SHADOWS
The Pit, London EC2
Opened 5 November, 2003
**

"I'm not very good at fast talking," says William Yang. He's referring to having to come up with a plausible excuse off the cuff, but the laugh he gets is because he seems to be describing his own delivery. The Chinese-Australian playwright-turned-photographer-turned-monologist's speech, in his monologue with slide projection Shadows, is not monotonous, quite; but it is evenly paced and pitched, calm, almost gnomic. He slowly draws links between the depredations suffered by Australian aborigines, the internment of German-Australians during the world wars, the Holocaust itself and the attitudes of modern Germany and modern Australia to their darker histories.
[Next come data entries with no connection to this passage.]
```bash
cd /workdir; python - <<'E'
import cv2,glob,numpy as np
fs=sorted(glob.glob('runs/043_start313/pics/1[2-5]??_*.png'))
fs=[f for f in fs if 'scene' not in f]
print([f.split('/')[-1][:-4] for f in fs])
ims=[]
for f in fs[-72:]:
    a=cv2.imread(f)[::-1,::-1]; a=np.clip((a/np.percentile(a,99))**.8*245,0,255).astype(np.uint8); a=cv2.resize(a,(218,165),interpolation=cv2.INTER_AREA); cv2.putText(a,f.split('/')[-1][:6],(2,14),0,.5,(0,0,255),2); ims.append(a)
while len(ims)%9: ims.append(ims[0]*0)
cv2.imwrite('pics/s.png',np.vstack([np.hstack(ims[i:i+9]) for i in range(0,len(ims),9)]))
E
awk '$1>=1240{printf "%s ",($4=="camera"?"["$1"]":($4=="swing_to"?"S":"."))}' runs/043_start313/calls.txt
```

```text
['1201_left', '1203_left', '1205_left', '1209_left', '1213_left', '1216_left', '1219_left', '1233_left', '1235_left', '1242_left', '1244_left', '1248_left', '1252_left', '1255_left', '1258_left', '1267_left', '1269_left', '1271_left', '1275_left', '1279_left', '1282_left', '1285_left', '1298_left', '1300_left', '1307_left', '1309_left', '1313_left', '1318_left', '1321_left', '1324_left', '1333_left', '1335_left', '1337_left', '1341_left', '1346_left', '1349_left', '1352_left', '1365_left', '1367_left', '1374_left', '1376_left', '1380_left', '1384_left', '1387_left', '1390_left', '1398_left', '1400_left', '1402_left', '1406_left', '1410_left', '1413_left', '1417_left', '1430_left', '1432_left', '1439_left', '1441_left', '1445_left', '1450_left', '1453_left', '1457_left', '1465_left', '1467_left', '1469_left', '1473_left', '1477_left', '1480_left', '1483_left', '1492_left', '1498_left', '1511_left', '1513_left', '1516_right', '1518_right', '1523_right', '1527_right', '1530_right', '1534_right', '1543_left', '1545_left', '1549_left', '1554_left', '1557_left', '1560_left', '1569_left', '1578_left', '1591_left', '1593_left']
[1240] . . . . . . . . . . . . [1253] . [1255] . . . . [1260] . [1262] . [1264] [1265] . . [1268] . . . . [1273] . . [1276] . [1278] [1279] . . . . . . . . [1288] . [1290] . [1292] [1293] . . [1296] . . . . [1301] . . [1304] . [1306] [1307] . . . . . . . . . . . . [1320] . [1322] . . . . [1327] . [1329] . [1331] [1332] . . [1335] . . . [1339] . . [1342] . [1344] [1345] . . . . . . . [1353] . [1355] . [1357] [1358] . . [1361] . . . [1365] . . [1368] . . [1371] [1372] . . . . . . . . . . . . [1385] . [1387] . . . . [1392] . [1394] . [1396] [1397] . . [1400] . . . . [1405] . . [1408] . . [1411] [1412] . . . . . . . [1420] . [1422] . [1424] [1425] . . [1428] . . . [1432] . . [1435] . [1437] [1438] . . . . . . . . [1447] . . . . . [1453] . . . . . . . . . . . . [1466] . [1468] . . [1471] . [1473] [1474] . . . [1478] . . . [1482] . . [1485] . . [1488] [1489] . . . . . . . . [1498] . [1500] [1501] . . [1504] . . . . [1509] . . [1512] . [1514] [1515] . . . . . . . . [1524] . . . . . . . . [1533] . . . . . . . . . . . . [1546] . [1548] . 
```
His entire piece is understated. His photography is more observational than aesthetic, more concerned with recording than with visual composition. In this respect, he has a keen eye. The language of Yang's narrative is similarly precise but similarly restrained; his words serve to put the images in context rather than as a force in themselves. All the components – words, speech, pictures – are of a piece in terms of perspective and presentation. The trouble is that at least one of these elements needs to be cranked up in order to make Shadows work as a performance, to give the event a status of its own rather than just being a means of getting the material over to us.

There are individual powerful moments: the account of a massacre of indigenous Australians takes place in front of slides of the bones of a child's hand, in the red sand of the site of the atrocity. But only in the final fifteen of the show's 90 minutes do threads begin to come together, and even then it's only a few which are actually tied up, leaving other episodes as interesting but ultimately tangential background. Right at the end, he says in as many words, "This piece is about reconciliation and race, and its negative aspect racism"... fine, but if the piece had really been doing its job, we shouldn't have needed it spelt out.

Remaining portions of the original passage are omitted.